From now, we’re offering a limited number of free magazine pieces per month and asking those who want more to join us and subscribe – from £1 a week. We’re pretty confident that, if you read five of our pieces, you’ll be hooked. Our blogs will remain free, and I know not all CoffeeHousers are fans of the concept of paid content but it’s working — for us at least. Thanks to a new generation of digital subscribers, we’re now within touching distance of our all-time high. So why would you want to subscribe to a magazine in this day and age? Here’s my case for the Spectator:
In his New York Times column, Ross Douthat suggested that readers drop The Economist and subscribe to The Spectator instead. Here’s his rationale for subscribing, not just picking and choosing the pieces that appeal:
‘I’m using the word “subscription” advisedly: it may sound fusty in the age of blogs and tweets and online hopscotching, but reading the entirety of a magazine, whether in print or on your tablet, is a better way to reckon with the ideas that its contributors espouse than just reading the most-read or most-e-mailed articles on its Web site, or the occasional inflammatory column that all your ideological compatriots happen to be attacking.’

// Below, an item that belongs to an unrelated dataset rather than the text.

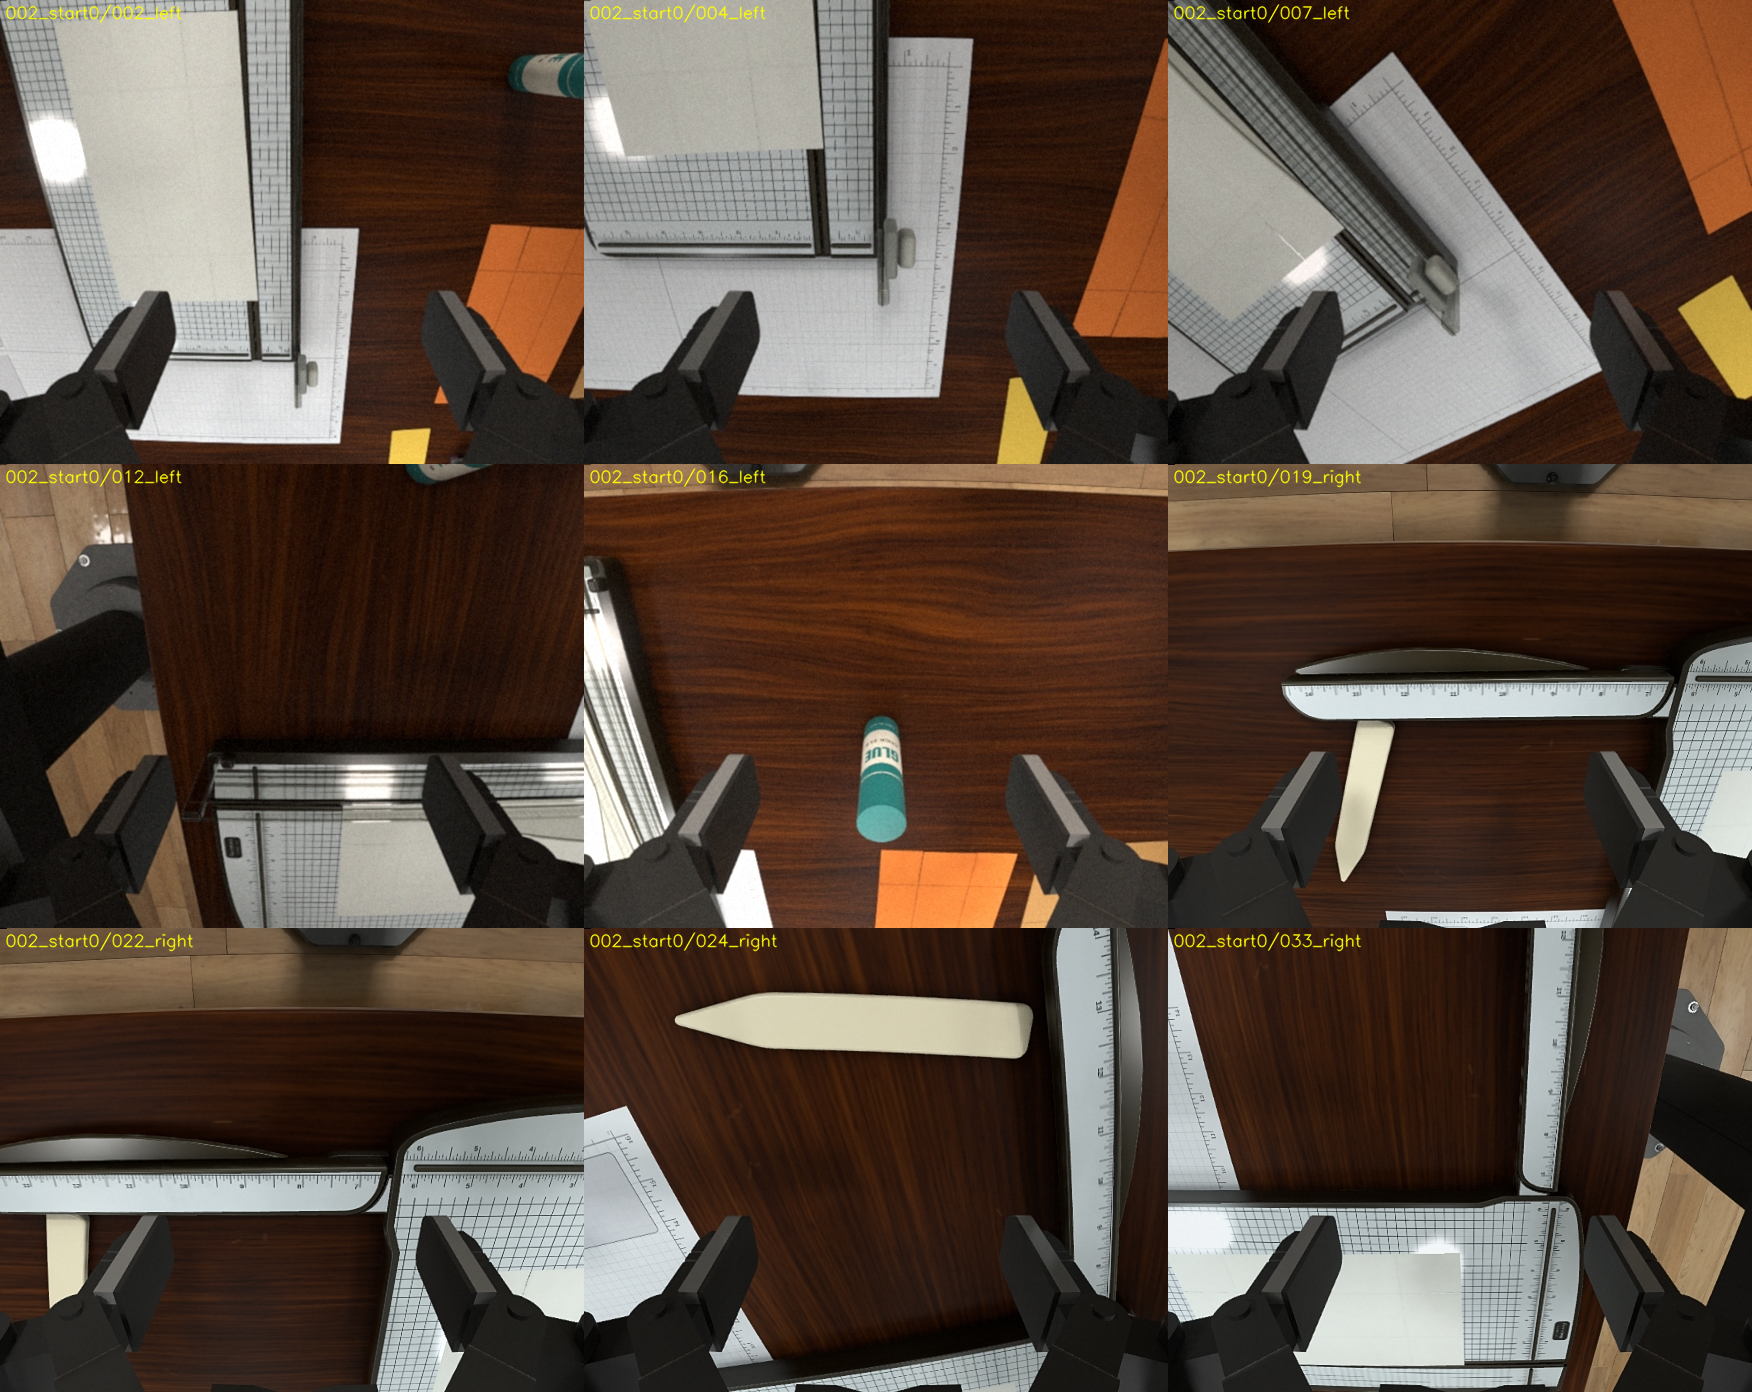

Now, if you only care about politics there’s not much point to buying The Spectator. We do politics, and thanks to James Forsyth we do it better than anyone else. But out of the 50 or so pieces we run, about half a dozen will be about politics. We don’t have a party line: our commitment is to independence of thought and elegance of expression. There is no ‘weak’ section in the magazine. If a piece is dull, we won’t run it. So what do you get for the price of a subscription?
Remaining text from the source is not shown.